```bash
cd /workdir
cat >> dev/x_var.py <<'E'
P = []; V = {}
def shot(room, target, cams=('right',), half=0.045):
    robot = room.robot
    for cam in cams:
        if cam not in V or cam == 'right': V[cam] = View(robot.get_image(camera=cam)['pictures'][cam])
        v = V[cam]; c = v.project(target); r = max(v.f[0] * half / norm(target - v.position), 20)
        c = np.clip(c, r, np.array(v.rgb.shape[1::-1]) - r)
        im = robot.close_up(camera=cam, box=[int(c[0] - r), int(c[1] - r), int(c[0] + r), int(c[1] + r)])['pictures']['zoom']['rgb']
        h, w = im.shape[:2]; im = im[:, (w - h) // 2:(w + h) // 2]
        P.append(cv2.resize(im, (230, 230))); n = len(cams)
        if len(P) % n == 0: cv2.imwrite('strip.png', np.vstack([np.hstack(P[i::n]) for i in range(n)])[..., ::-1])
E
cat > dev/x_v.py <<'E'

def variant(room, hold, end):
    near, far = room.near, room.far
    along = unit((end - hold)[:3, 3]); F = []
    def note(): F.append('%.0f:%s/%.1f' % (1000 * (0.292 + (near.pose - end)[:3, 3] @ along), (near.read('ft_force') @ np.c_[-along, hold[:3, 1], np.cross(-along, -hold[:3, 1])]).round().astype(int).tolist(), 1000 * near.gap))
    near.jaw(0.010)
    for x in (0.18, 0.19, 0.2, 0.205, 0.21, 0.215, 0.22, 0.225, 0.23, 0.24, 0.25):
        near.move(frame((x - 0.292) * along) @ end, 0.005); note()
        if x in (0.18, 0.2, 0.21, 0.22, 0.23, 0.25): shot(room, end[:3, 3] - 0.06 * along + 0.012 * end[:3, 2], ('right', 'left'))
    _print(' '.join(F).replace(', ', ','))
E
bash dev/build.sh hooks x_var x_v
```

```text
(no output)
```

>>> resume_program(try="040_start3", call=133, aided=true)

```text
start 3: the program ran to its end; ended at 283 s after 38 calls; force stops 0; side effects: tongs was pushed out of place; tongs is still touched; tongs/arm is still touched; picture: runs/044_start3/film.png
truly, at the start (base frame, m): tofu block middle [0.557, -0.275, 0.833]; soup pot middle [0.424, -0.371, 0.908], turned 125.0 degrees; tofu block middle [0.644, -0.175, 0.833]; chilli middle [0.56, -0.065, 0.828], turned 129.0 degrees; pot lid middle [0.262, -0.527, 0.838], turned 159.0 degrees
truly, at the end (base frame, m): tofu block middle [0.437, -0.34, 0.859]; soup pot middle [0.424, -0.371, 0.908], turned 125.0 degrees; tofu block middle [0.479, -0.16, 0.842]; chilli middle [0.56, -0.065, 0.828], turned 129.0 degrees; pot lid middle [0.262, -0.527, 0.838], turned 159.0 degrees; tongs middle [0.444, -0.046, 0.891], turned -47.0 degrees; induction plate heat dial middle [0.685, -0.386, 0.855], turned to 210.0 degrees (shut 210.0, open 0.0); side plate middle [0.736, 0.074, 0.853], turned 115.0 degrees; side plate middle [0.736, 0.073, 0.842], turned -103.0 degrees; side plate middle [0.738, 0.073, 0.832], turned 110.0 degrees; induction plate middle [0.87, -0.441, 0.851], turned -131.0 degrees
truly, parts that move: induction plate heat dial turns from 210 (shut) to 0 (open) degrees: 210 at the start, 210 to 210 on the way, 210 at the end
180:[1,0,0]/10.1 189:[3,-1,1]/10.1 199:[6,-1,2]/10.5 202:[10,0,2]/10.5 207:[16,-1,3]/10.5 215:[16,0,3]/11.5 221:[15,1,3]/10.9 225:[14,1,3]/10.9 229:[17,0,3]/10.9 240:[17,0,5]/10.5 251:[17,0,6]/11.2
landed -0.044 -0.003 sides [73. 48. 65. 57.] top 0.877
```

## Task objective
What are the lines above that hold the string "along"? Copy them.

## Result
    along = unit((end - hold)[:3, 3]); F = []
    def note(): F.append('%.0f:%s/%.1f' % (1000 * (0.292 + (near.pose - end)[:3, 3] @ along), (near.read('ft_force') @ np.c_[-along, hold[:3, 1], np.cross(-along, -hold[:3, 1])]).round().astype(int).tolist(), 1000 * near.gap))
        near.move(frame((x - 0.292) * along) @ end, 0.005); note()
        if x in (0.18, 0.2, 0.21, 0.22, 0.23, 0.25): shot(room, end[:3, 3] - 0.06 * along + 0.012 * end[:3, 2], ('right', 'left'))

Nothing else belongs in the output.